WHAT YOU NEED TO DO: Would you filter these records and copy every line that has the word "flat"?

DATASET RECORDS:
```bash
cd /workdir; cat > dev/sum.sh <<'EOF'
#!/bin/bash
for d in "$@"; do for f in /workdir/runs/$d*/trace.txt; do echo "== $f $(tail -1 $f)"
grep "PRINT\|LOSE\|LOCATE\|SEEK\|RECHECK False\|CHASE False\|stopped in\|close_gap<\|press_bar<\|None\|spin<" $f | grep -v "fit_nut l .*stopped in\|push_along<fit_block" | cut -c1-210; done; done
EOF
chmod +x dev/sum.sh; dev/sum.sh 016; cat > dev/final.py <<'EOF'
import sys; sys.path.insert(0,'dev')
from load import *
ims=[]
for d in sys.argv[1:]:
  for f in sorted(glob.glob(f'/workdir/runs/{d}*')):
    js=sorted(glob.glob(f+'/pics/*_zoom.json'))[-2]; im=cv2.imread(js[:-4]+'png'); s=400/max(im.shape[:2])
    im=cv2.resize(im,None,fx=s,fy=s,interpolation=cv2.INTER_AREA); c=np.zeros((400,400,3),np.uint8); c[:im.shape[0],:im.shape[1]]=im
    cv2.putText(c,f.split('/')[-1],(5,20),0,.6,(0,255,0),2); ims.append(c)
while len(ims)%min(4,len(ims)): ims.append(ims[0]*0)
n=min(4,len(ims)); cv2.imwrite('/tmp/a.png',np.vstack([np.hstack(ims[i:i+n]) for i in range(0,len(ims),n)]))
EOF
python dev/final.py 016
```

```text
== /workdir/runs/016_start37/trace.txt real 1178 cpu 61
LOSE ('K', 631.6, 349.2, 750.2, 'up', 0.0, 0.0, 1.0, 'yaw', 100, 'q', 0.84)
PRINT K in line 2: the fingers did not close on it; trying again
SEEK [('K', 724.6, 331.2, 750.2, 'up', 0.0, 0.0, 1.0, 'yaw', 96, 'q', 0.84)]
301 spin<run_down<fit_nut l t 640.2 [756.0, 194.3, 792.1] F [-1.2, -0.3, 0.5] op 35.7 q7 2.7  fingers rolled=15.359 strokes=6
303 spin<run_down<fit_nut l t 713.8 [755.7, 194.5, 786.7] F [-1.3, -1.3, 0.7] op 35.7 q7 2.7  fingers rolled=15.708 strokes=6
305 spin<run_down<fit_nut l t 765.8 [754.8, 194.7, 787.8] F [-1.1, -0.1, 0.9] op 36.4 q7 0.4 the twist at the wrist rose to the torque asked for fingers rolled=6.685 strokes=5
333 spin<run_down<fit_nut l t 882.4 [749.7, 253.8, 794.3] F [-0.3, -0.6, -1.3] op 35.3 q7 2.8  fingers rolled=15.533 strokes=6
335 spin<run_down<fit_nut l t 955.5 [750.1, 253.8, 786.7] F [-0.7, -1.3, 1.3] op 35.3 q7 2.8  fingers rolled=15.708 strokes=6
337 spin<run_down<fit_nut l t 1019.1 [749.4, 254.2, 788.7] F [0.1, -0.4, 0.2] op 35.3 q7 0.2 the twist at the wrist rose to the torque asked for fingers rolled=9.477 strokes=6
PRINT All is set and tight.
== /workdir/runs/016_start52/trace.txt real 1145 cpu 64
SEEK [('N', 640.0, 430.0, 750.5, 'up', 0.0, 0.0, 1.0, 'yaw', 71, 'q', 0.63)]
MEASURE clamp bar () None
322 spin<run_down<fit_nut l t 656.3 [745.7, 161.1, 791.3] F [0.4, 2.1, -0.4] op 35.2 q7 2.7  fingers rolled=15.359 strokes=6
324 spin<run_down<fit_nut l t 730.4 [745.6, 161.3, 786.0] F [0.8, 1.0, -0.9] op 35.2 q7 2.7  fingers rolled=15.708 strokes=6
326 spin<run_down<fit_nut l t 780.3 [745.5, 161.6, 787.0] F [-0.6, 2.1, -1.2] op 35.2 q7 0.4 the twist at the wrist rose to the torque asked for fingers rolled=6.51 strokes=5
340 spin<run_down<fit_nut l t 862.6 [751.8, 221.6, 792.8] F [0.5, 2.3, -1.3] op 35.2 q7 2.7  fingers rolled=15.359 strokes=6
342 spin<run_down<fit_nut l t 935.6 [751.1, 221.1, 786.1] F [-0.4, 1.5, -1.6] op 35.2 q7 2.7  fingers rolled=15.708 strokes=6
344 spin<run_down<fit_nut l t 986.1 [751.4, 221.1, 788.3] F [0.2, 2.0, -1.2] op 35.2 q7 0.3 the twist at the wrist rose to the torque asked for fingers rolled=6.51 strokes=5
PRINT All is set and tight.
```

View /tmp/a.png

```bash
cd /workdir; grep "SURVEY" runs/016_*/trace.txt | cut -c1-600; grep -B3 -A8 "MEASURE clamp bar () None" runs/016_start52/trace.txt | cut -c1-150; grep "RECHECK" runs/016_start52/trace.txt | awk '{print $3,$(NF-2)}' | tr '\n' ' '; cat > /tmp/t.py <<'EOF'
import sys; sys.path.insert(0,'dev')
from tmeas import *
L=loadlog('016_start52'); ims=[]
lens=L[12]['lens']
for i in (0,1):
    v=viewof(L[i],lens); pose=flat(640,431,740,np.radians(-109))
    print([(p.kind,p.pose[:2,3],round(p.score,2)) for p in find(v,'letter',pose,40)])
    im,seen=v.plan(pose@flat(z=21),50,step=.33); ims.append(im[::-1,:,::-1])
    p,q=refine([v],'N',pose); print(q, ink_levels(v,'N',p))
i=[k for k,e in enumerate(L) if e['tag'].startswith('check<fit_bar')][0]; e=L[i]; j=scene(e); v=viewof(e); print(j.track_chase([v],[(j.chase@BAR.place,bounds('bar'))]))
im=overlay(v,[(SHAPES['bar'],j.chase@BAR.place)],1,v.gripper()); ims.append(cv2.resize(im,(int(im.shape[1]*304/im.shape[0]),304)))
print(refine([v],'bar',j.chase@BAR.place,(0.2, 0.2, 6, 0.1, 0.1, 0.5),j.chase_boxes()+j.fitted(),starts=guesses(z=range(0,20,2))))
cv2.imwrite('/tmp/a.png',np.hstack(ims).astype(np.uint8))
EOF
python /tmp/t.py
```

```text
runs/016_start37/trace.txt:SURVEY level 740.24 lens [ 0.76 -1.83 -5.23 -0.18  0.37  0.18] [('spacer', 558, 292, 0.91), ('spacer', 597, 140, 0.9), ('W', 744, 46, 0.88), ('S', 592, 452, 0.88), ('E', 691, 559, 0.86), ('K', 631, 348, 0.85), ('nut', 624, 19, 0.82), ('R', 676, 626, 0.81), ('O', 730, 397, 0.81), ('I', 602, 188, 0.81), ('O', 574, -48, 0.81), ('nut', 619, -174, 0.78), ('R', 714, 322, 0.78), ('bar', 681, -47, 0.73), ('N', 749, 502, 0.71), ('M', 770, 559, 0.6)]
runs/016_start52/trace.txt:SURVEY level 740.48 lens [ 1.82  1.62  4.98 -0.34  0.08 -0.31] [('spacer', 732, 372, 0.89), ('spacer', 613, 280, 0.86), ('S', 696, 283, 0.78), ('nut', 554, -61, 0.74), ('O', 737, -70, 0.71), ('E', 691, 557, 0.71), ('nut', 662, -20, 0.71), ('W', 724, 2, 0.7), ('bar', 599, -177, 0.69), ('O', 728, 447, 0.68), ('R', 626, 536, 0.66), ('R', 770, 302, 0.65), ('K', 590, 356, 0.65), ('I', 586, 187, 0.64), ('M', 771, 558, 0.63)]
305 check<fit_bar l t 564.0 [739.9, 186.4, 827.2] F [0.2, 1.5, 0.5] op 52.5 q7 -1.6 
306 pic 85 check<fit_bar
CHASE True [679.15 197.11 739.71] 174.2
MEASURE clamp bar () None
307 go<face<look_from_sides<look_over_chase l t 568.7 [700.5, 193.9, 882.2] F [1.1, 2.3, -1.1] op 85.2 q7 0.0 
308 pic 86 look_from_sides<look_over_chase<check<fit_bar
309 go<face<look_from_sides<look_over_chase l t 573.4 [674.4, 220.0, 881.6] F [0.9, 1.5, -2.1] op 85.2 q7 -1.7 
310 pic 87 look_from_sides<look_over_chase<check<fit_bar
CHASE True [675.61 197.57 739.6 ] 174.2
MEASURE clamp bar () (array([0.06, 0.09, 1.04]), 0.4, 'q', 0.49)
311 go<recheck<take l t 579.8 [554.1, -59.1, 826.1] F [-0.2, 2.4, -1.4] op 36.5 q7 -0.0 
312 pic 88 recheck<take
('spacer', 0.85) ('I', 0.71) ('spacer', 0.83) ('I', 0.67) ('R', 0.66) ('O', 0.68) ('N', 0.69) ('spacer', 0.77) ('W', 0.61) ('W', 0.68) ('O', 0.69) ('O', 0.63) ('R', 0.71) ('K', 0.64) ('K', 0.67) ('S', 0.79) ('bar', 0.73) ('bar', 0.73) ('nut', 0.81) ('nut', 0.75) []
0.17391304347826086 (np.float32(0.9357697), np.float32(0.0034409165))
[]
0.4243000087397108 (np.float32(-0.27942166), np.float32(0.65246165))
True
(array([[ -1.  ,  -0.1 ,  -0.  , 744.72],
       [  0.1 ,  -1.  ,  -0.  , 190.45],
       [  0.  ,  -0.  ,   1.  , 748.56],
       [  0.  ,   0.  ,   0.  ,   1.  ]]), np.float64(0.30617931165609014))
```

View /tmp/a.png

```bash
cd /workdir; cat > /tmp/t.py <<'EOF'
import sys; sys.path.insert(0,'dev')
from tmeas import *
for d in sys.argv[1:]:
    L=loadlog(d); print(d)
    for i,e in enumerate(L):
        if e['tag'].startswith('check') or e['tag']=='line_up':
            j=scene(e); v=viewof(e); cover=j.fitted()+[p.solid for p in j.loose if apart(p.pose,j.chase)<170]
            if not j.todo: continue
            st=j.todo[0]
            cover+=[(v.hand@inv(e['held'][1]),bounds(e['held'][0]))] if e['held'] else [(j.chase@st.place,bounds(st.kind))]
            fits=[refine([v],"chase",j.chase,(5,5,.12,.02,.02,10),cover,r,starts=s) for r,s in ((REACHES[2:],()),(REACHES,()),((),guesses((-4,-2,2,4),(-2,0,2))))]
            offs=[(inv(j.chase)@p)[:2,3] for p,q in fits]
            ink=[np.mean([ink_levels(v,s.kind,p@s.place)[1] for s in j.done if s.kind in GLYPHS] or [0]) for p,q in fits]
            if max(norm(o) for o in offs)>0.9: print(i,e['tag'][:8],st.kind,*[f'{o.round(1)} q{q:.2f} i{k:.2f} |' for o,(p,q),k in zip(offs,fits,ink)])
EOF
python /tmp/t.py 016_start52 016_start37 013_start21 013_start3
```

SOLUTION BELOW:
    v=viewof(L[i],lens); pose=flat(640,431,740,np.radians(-109))
    im,seen=v.plan(pose@flat(z=21),50,step=.33); ims.append(im[::-1,:,::-1])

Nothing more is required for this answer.